Я взглянул и увидел: плитки косо уложены, швы ползли вверх и вниз, края побиты или с трещиной. Внизу плитку уже не подбирали — ставили разного рельефа.

— А это! — и Шведов показал на потолок. — А это! — на металлическом стуле торчали острые головки винтов.

Всюду было что-то недомазано, недокрашено, недоделано, но как-то ловко, в каком-то едином стиле. Это-то и мешало разглядеть безобразие труда. Я не знал, что это — стиль и что Шведов уже дал ему название: «чудовищный». Предметы обнаруживали дух людей, которые их делали. Благополучие лишь бесстыдно и хитро имитировалось. Художник Евсеев довел до гротеска это благополучие: мертвецам он давал королевскую улыбку, королю — гримасу покойника.

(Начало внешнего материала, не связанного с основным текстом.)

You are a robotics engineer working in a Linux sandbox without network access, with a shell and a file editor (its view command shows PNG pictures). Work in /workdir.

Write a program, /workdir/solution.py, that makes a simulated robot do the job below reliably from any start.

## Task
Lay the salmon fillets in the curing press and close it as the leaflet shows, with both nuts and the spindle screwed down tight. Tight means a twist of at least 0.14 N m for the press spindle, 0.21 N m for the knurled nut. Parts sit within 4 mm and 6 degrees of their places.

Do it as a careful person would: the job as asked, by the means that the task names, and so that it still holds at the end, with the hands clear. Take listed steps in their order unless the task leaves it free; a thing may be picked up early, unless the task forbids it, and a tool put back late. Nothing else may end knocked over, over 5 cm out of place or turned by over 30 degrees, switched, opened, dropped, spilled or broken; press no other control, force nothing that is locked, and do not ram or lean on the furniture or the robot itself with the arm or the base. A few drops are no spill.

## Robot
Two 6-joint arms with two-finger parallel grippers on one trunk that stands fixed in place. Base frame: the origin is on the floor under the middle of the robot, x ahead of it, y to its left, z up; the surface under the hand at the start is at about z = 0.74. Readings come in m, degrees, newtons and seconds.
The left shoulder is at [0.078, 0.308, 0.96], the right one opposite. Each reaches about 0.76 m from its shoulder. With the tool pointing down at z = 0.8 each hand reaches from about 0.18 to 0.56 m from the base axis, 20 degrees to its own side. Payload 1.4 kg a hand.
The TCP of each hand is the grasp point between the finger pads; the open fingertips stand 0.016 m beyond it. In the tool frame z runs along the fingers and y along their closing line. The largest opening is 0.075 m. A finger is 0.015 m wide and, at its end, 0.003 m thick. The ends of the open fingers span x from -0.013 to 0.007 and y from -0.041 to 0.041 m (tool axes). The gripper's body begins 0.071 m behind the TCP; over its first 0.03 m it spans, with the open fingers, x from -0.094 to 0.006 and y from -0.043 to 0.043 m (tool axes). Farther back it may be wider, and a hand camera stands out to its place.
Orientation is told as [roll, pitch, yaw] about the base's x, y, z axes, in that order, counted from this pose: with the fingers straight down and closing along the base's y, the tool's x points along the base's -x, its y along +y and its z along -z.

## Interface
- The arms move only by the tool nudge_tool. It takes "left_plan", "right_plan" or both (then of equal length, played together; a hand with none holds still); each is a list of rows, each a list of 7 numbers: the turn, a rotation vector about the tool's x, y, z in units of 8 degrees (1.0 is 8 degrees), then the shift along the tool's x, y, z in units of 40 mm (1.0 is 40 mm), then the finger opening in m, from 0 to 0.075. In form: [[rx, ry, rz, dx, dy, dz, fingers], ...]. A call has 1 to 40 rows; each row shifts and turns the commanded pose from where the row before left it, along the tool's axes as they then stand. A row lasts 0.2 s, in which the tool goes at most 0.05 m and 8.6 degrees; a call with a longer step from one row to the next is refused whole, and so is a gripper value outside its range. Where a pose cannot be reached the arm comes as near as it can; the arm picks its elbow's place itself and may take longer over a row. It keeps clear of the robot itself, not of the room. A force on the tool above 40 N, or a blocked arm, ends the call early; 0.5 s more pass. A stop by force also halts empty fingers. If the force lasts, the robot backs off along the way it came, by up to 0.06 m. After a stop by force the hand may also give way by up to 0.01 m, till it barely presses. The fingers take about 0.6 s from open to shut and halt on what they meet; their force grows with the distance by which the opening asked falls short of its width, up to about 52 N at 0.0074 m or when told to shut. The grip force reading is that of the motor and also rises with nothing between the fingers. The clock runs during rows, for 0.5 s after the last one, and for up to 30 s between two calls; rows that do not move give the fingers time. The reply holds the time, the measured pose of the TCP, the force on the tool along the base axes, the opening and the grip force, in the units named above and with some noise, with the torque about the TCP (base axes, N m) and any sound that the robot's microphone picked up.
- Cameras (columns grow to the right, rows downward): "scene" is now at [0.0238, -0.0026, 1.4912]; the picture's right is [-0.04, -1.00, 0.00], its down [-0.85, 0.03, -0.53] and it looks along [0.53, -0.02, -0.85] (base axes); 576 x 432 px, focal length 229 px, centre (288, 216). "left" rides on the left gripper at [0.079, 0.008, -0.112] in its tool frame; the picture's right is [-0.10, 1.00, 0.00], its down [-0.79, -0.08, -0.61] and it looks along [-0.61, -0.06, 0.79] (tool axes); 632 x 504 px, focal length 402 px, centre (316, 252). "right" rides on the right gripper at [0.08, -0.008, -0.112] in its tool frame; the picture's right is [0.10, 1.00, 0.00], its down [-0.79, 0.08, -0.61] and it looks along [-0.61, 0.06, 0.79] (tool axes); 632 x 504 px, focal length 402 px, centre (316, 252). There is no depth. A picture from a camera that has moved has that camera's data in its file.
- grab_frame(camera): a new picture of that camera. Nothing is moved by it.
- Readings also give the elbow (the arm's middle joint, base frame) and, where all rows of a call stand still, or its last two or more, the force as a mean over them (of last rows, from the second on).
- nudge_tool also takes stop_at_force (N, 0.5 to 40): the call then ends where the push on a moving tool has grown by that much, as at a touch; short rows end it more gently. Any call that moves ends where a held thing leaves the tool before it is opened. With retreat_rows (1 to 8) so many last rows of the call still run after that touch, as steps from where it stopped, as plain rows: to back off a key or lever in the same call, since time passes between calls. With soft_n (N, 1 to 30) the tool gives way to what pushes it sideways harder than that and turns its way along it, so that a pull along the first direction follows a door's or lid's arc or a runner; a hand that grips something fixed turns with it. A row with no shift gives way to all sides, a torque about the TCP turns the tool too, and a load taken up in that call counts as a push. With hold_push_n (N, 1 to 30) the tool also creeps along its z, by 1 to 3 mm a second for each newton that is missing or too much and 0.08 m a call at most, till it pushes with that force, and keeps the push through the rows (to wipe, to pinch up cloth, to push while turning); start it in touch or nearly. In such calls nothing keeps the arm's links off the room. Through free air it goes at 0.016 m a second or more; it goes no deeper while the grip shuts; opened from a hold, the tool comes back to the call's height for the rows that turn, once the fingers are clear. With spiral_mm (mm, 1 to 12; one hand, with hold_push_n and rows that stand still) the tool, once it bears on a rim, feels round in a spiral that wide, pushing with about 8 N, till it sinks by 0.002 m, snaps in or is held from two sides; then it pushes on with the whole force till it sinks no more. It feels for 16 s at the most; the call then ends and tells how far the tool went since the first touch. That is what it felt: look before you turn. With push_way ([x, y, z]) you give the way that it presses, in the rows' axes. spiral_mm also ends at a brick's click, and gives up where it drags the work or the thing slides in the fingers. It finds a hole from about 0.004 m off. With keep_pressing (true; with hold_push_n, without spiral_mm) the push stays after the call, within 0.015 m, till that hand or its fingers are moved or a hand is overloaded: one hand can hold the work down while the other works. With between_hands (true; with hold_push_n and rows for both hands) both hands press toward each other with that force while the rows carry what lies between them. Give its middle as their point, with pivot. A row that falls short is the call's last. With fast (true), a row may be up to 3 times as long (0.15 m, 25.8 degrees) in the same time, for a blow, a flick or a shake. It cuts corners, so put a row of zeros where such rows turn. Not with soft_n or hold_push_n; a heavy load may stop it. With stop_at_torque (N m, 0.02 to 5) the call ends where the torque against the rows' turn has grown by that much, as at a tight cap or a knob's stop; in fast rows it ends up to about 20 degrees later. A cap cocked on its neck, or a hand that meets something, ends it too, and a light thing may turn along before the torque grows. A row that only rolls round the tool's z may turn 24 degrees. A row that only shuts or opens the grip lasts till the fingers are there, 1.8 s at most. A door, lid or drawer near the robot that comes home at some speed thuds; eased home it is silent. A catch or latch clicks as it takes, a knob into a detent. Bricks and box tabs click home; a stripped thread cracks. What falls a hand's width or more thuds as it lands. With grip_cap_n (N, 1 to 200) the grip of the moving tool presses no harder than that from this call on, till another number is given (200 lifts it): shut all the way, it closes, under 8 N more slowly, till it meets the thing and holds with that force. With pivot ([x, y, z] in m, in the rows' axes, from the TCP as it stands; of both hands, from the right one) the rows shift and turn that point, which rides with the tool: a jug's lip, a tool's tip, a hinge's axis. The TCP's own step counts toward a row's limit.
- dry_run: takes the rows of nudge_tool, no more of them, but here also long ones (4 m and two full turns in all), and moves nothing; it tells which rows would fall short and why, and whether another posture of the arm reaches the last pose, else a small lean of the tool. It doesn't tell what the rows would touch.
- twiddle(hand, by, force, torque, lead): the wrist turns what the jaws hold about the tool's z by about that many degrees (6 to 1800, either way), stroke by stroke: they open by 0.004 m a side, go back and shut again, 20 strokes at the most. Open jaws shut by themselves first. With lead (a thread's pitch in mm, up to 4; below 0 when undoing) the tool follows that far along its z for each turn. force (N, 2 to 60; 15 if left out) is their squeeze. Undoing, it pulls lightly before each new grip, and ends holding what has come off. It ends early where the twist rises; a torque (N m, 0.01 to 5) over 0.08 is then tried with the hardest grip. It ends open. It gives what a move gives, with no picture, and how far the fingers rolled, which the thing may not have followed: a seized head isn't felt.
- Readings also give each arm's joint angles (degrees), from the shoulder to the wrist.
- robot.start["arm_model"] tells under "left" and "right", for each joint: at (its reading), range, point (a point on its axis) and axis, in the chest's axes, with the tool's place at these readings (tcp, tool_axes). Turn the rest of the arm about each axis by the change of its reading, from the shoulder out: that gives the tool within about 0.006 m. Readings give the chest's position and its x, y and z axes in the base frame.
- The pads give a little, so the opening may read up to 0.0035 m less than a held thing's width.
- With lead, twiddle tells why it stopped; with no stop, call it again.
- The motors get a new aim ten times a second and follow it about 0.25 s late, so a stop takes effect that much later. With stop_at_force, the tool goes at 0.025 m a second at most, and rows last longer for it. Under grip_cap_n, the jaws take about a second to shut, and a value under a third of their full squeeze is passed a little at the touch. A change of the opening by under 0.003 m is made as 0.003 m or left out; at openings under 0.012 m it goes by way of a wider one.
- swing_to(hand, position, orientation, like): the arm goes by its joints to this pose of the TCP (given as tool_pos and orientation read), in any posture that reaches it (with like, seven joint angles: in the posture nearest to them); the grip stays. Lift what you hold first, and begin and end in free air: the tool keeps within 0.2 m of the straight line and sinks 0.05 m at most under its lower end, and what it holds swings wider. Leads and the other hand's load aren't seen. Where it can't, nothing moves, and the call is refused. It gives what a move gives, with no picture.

Несколько дней духи вещей осаждали меня, глаза стали беглецами, которые нигде не находили приюта. Все плохо, отвратительно, непрочно! Мир покосился и готов был свалиться на голову, ему нельзя было доверять. В каждую секунду автомобильное колесо могло ворваться на тротуар, лента эскалатора — оборваться. Увидев новую двадцатиэтажную гостиницу, сказал прохожему: «Смотрите, гостиница, похоже, отклонилась влево?» — «Это только кажется, — сказал тот. — Посмотрите на правую сторону. Вам покажется, что она валится направо».

Я решил, что все это мне кажется, и успокоился, но Шведову не казалось — духи вещей преследовали его, как оводы. Быть может, поэтому он любил пустоту, которую всегда мог заполнить собственными видениями?

Сейчас я вспомнил Евсеева лишь потому, что у него впервые услышал о Шведове. Евсеев рассказал:

— После войны в городе появилась шайка — все сыновья высокопоставленных родителей, милиция ничего не могла с ними сделать. Однажды подростки установили вокруг памятника Екатерины II горящие свечки и тушили их выстрелами из пистолетов. Наконец, их удалось захватить в подвале одной церкви — там была их штаб-квартира с собственным швейцаром. Кличка у вожака была Король. Так вот Шведов и есть Король, он недавно вышел после отсидки.